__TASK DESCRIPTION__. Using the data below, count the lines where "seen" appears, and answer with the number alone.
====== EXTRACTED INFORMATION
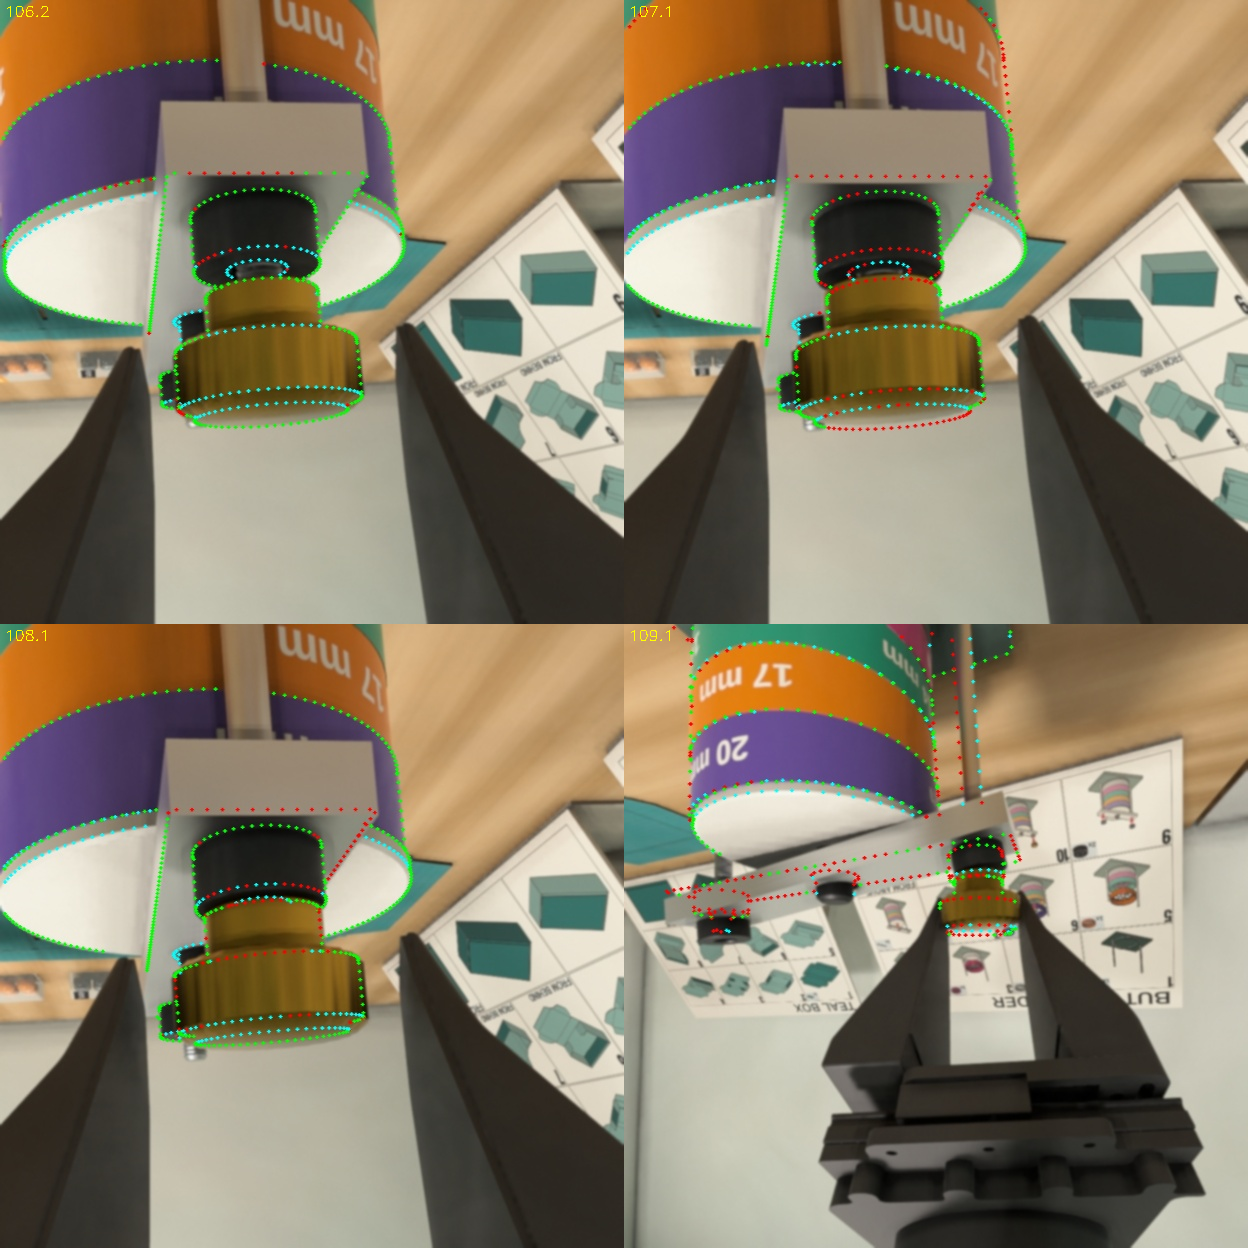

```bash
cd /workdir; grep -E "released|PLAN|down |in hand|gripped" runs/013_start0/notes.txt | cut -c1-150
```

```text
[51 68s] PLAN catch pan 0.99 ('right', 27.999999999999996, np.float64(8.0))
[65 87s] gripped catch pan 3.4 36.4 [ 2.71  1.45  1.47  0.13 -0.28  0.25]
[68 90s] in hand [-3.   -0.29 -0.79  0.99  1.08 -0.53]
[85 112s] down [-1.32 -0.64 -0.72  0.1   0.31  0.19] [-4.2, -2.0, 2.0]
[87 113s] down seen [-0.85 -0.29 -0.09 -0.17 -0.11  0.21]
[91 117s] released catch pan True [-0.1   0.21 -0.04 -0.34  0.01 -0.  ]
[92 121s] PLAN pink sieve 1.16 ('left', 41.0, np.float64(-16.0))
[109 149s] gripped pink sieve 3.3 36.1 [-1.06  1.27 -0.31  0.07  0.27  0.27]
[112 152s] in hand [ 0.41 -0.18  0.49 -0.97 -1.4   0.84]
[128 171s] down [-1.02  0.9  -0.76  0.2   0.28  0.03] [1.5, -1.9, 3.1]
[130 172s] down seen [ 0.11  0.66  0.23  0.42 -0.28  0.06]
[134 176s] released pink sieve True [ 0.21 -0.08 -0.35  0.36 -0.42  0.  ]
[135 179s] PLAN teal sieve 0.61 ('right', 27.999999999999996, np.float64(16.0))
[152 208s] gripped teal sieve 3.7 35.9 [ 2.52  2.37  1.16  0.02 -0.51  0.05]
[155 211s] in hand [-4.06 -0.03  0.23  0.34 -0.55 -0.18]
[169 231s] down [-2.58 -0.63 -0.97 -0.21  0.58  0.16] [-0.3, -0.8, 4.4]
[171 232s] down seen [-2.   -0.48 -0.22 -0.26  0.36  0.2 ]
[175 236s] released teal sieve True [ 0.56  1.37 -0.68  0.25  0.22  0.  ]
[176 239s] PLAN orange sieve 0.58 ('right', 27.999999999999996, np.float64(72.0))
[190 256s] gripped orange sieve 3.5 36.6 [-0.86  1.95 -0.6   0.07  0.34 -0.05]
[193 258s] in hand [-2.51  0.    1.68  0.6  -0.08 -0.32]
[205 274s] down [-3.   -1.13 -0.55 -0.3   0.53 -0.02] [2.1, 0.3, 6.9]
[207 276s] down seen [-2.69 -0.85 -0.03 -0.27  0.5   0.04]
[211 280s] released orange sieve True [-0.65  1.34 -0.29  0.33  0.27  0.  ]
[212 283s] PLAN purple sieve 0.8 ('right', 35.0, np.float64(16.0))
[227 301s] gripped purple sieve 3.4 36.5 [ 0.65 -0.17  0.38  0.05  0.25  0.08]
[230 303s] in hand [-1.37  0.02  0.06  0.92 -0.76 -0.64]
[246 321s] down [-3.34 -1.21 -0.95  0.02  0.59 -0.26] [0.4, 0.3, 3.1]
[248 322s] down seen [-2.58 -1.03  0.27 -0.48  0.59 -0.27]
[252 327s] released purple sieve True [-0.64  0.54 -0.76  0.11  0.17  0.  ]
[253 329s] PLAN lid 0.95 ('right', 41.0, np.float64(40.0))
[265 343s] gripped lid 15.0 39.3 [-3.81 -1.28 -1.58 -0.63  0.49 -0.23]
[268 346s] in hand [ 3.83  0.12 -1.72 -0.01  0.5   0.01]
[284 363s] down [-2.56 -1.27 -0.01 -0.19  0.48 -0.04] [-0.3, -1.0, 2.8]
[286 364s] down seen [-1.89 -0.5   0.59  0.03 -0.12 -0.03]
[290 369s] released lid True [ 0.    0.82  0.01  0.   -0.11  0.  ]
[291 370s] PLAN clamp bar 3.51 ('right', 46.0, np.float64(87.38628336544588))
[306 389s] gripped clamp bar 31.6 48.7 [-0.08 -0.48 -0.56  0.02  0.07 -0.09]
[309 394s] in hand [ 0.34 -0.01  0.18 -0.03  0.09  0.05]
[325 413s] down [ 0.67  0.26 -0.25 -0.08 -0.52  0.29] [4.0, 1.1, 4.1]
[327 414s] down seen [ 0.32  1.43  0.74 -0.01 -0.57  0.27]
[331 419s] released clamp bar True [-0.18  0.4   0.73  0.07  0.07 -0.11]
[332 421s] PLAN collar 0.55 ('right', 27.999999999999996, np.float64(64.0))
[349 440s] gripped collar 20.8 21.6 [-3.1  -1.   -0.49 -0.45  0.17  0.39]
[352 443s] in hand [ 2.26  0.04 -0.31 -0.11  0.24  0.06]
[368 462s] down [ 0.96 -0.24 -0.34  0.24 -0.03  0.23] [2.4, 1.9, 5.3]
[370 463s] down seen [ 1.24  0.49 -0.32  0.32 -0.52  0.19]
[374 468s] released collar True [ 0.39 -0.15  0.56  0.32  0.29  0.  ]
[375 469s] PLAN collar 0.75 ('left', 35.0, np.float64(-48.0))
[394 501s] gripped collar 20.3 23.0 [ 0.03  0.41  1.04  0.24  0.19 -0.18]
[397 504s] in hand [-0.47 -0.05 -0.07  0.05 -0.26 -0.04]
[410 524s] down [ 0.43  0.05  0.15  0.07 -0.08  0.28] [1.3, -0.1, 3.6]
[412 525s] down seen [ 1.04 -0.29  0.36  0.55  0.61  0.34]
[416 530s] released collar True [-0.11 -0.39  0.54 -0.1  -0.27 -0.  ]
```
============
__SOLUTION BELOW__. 9